A classic American sandwich featuring thinly sliced steak, melted cheese, and sautéed onions and peppers, all served on a crusty roll.
1 lb ribeye steak, thinly sliced 4 slices provolone cheese 2 bell peppers, thinly sliced 1 large onion, thinly sliced 4 hoagie rolls
Prepare the Steak: Heat a skillet over medium-high heat. Add a drizzle of oil and cook the thinly sliced ribeye steak until browned and cooked through, about 2-3 minutes per side. Remove from skillet and set aside.
Sauté Onions and Peppers: In the same skillet, add a bit more oil if needed and sauté the sliced onions and bell peppers until they are soft and slightly caramelized, about 5-7 minutes. Remove from skillet and set aside.
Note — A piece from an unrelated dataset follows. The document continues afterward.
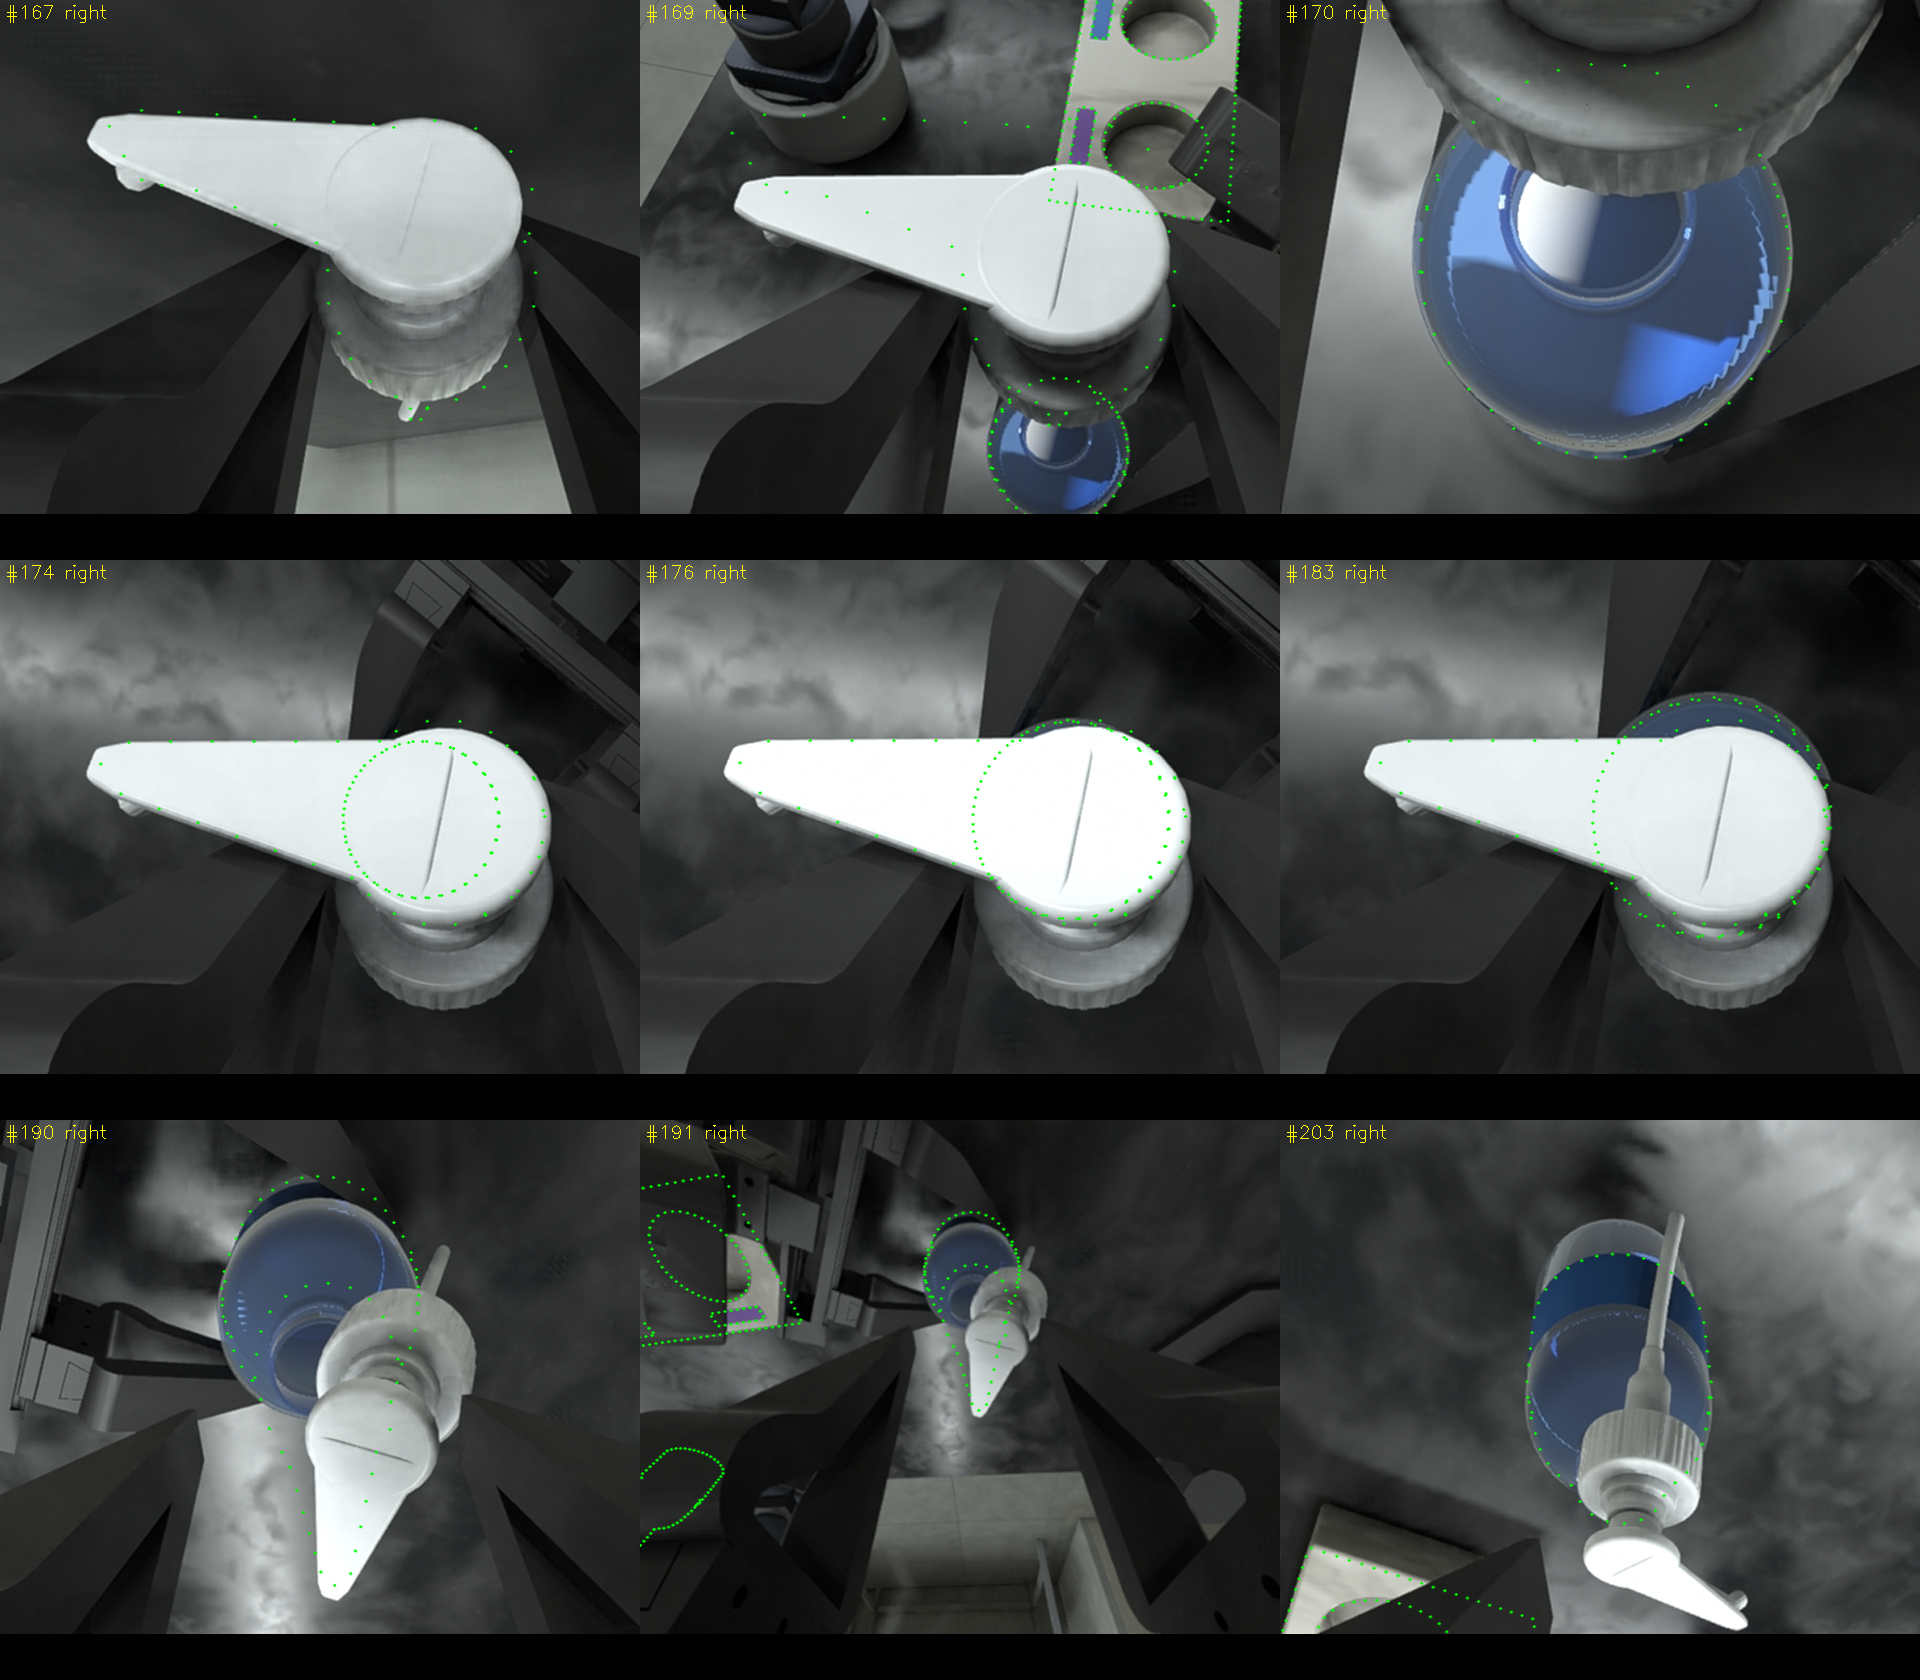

Melt the Cheese: Reduce the heat to low. Return the cooked steak to the skillet and layer the provolone cheese slices on top. Cover with a lid and let the cheese melt over the steak, about 1-2 minutes. Remove from heat.
Prepare the Rolls: While the cheese is melting, lightly toast the hoagie rolls under the broiler or in a toaster oven until they are warm and slightly crisp.
Assemble the Sandwiches: Divide the cheesy steak mixture evenly among the toasted hoagie rolls. Top each sandwich with the sautéed onions and peppers. Serve immediately while warm.